Build vs Buy

When to call an API, when to use a framework, when to host your own model.


The default should be: call the smallest abstraction that gets the job done. Most "AI platforms" you're considering buying you don't need.

The ladder

  1. Just the API. Anthropic or OpenAI SDK. A while loop. This covers 80% of real applications. Start here.
  2. A thin framework. Vercel AI SDK, Mastra, Pydantic AI. Useful when you want streaming, tool-call plumbing, or typed schemas without writing them yourself.
  3. An orchestration framework. LangGraph, Inngest, Temporal. When you need durable state, human-in-the-loop, or branching workflows.
  4. A managed agent platform. LangSmith, AgentOps, Vellum. When ops, evals, and observability matter more than control over the loop.
  5. Self-hosted open model. Llama, Qwen, Mistral on vLLM or Ollama. When latency, privacy, or unit cost at scale forces the question.
  6. Fine-tuning. Almost always premature. Try prompting and retrieval first.

Decision framework

  • If the problem is prompt engineering, no framework helps. Skip to evals.
  • If the problem is orchestration (long workflows, retries, durable state), buy or use a framework.
  • If the problem is observability, buy.
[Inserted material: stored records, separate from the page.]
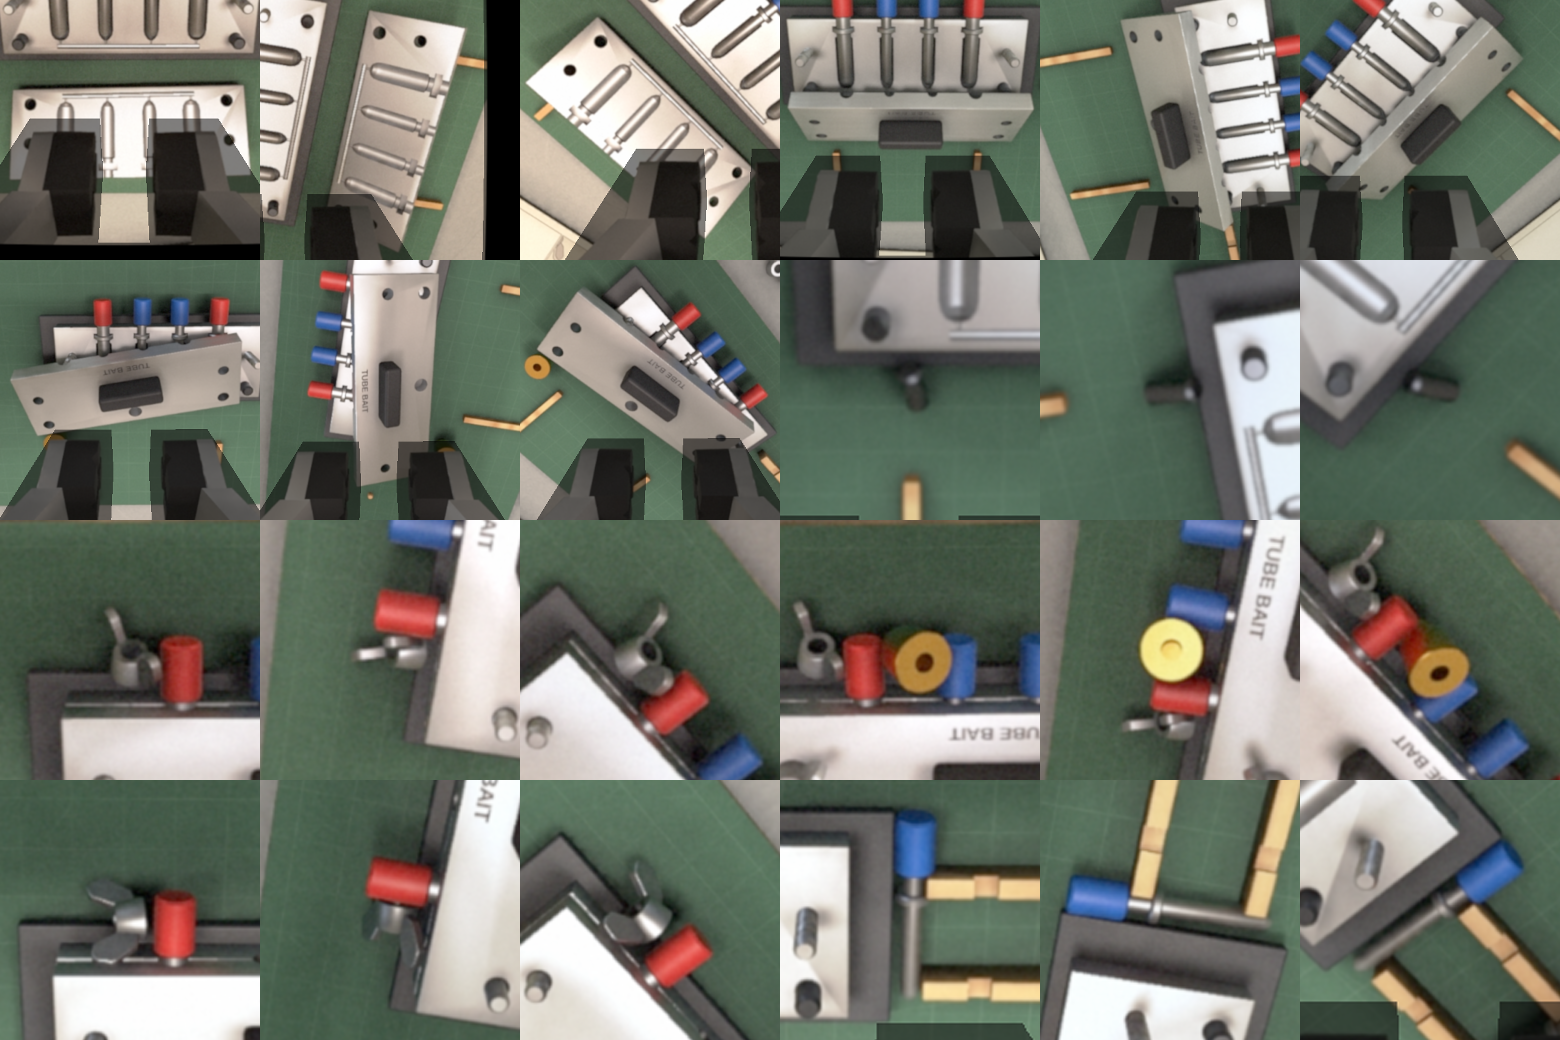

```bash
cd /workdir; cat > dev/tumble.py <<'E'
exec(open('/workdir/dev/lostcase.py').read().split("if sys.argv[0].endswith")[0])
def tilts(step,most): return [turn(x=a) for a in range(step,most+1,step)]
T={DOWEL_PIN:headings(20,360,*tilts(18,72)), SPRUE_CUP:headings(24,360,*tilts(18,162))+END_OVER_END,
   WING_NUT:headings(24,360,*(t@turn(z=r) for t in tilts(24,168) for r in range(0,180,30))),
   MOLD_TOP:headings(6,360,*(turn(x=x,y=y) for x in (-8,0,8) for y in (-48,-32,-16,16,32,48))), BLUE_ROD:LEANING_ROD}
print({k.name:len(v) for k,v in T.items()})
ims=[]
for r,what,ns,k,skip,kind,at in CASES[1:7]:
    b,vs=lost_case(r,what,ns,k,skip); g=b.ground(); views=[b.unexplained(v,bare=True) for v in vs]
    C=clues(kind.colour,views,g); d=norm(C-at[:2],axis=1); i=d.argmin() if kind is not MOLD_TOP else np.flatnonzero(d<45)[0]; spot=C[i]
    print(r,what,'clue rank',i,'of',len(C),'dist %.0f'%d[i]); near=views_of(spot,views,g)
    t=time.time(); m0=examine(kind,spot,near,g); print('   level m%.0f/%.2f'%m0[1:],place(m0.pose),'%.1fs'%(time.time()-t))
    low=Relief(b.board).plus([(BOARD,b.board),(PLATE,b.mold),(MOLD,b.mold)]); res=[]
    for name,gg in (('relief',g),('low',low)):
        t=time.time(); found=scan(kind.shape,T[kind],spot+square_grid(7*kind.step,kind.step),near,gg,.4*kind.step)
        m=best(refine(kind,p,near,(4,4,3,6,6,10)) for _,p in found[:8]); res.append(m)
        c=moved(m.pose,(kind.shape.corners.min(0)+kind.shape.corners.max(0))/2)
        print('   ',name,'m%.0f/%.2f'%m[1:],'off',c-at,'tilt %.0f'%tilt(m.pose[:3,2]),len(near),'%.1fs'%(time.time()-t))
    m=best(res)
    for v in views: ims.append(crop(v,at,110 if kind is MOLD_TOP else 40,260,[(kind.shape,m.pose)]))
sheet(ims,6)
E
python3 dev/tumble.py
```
Building this from scratch is a tarpit.
  • If the problem is regulatory (data residency, no third-party processors), self-host.
  • If the problem is cost at scale, run the math. Hosted models are cheaper than commonly assumed under ~100M tokens/month.

What to avoid buying too early

  • Vector DB before you have a corpus that needs one. Postgres + pgvector handles ~1M rows.
  • "AI gateway" products before you have a routing problem.
  • Fine-tuning services before you've exhausted prompting and RAG.